Why volume is (almost) everything

Finding Coders

Article from Issue 103/2009

If you're starting from scratch, you'll need a lot of users to attract a strong development community.

I have a friend who has been working on an open source project for about three years. Lately, he has become a little discouraged because few people seem to be helping with the project, so we discussed some of the issues.

First of all, most of his users are not programmers. Some users do provide input, test changes, and verify bug fixes, but few users contribute even the smallest piece of code.

His user base is also relatively small. Although the potential number of users could be in the hundreds of thousands, he has intentionally limited the number until the code reaches a more polished state.

I told him that when I first met Linus in May 1994, the Linux kernel had just reached the v1.0 stage. At that point, someone calculated that there were over 124,000 people using and contributing to Linux.

My friend's face turned a little pale.

Then I told him my formula for success in free and open source software:

"If a million people are using your code, then at least one-half of them will feel something is wrong with it. A quarter of that half million might have the time to change the code, if they have the skills. One tenth of that 125,000 will not only have the time and skills, but also the inclination to do some coding. A small percentage of those 12,500 people will not have any children, so they will be able to concentrate enough to complete the effort. Finally, three patches will come in from three different people, and you will reject two of them because you do not like the solution or coding style."

Now, I say this with my tongue in my cheek, but this formula still highlights an important point: To reach a small number of potential contributers, you might need a relatively large user base. For this reason, it is absolutely necessary for Free Software people to go out and spread the gospel of Free Software to anyone who will listen.

"World Domination" is more than just saving money for your government and bringing better technology to your business. World Domination is about having a big enough pool of interested, skilled, motivated people to keep a large number of projects going.

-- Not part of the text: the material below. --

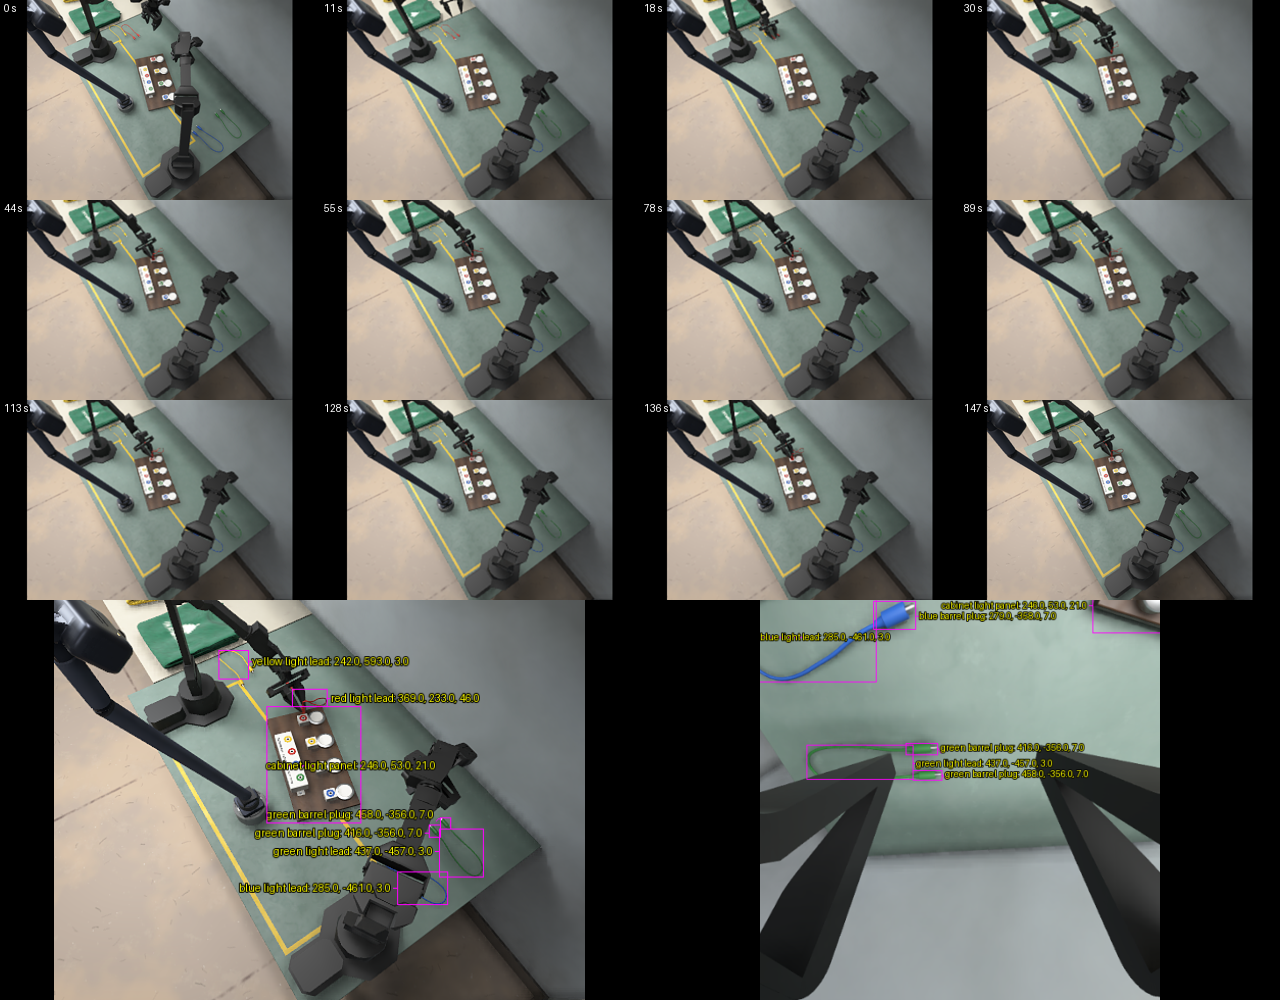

Some other considerations for building a strong development community are:

  • Ease of immersion – A new programmer who is overwhelmed by having to go to many different pages, read eons of mailing lists, and learn to fit a culture that is specific to the project might not ever get comfortable enough to contribute. Consider adding a "newbie developer" section to the project site to provide background information for potential coders.
  • Inclusion – More often than not, the lack of inclusion is a reason why potential programmers don't stay. Interacting with others is an important part of any project leader's skill set. Be sure you "spread the glory" by acknowledging contributions and recognizing good work. At Digital, I once commended a senior programmer for doing a good job, and this person actually broke down in tears. Even after several good raises and bonuses, my colleague had never been praised for doing a good job on a specific piece of code.

If you have a great project, do not be afraid to market that idea. Be up front about where the project is and where you are going. Sell the vision, and do everything you can to build a strong team of contributors. Hopefully, you will attract enough community to make your project self-sustaining.